二酸化炭素はもちろんのこと、その他の温室効果ガス、非二酸化炭素(Non-CO2)ガス(メタン、亜酸化窒素、ハイドロフルオロカーボン、パーフルオロカーボン、六フッ化硫黄)の低減も重要である。

同時に、エネルギー需要の減少、電力の脱炭素化、エネルギー効率の向上などを併せて推進しなければならない。

同レポートでは、1.5℃目標を実現するための経路に沿うには、エネルギーシステム移行への投資を2016年から2035年の間、毎年2.4兆ドルと見込む。これは世界のGDPの2.5%に相当する金額である。これが実現するならば、地球の平均温度上昇幅を1.5℃に制限するという目標を達成するのは可能と予測されているが、問題は、各国の政府の政策、技術イノベーションの加速、そして行動意識変革などの面でいかに目標に近づく努力ができるか、と言う点だろう。

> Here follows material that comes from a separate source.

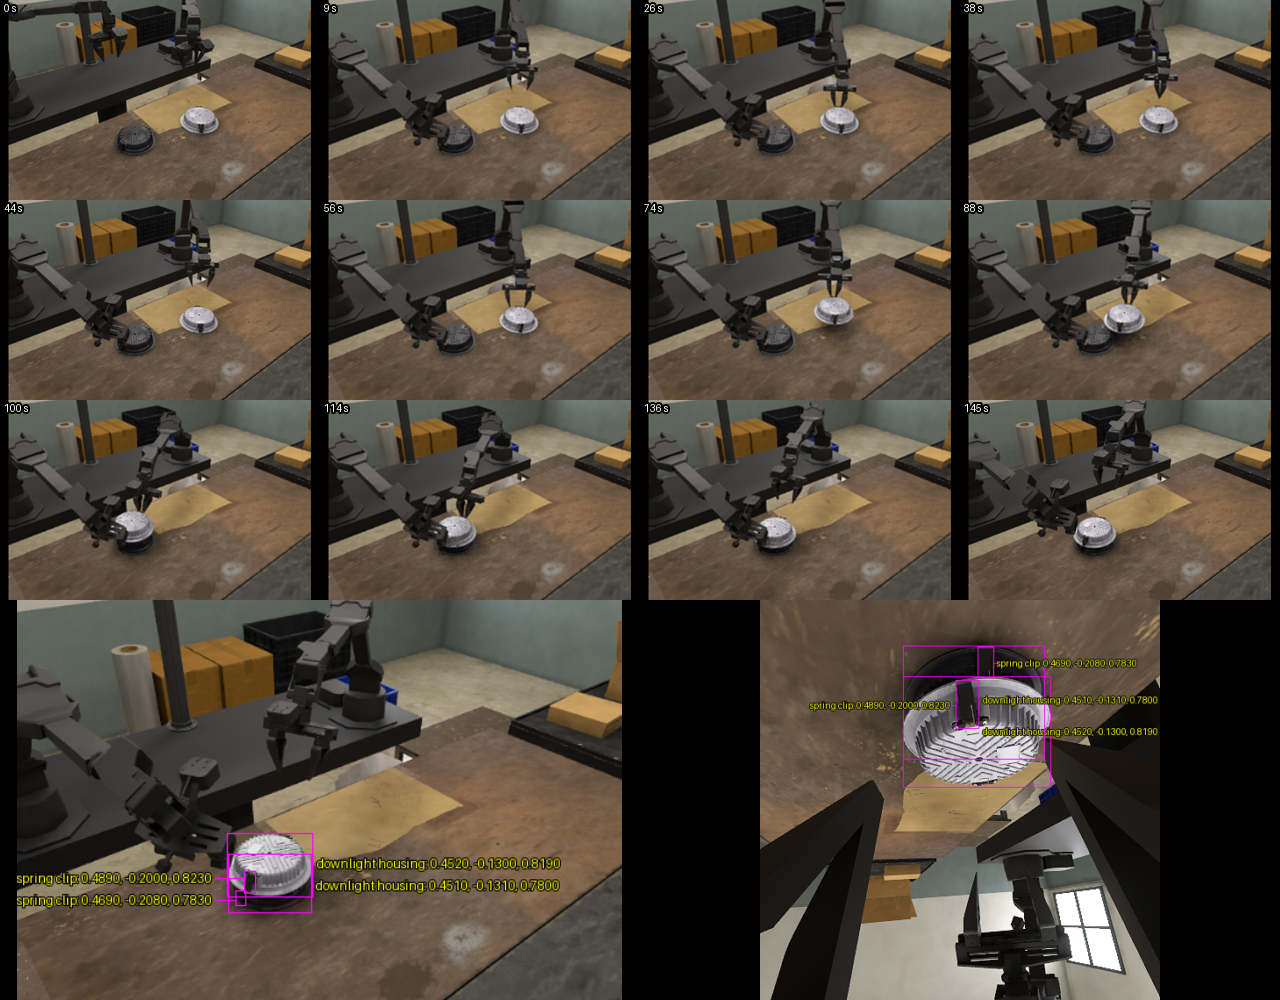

地球温暖化を抑えるためには、全世界が一丸となり、この問題に取り組む必要があるが、米国のパリ協定離脱や豪州のCO2削減目標放棄など、問題は山積している。温暖化が与える影響に対する各国の認識にも未だばらつきがあり、これを擦り合わせるにも時間がかかりそうだ。

韓国メディアでは、今夏襲った猛暑を引き合いに出し、韓国も地球温暖化対策に乗り出すべきだとしている。韓国政府は2017年12月、「再生エネルギー3020履行計画」を発表しており、その推進が今後の焦点だと、多くのメディアは語っている。この計画は、2030年までに原子力の利用を削減する代わりに、現在、全電力の7%に過ぎない再生エネルギーの利用を20%までに引き上げるというものだ。この計画に対し、韓国国内で賛否両論あるが、世界の二酸化炭素排出量7位という状況を真摯に受け止め、IPCC特別報告書で掲げている目標達成に貢献することが期待される。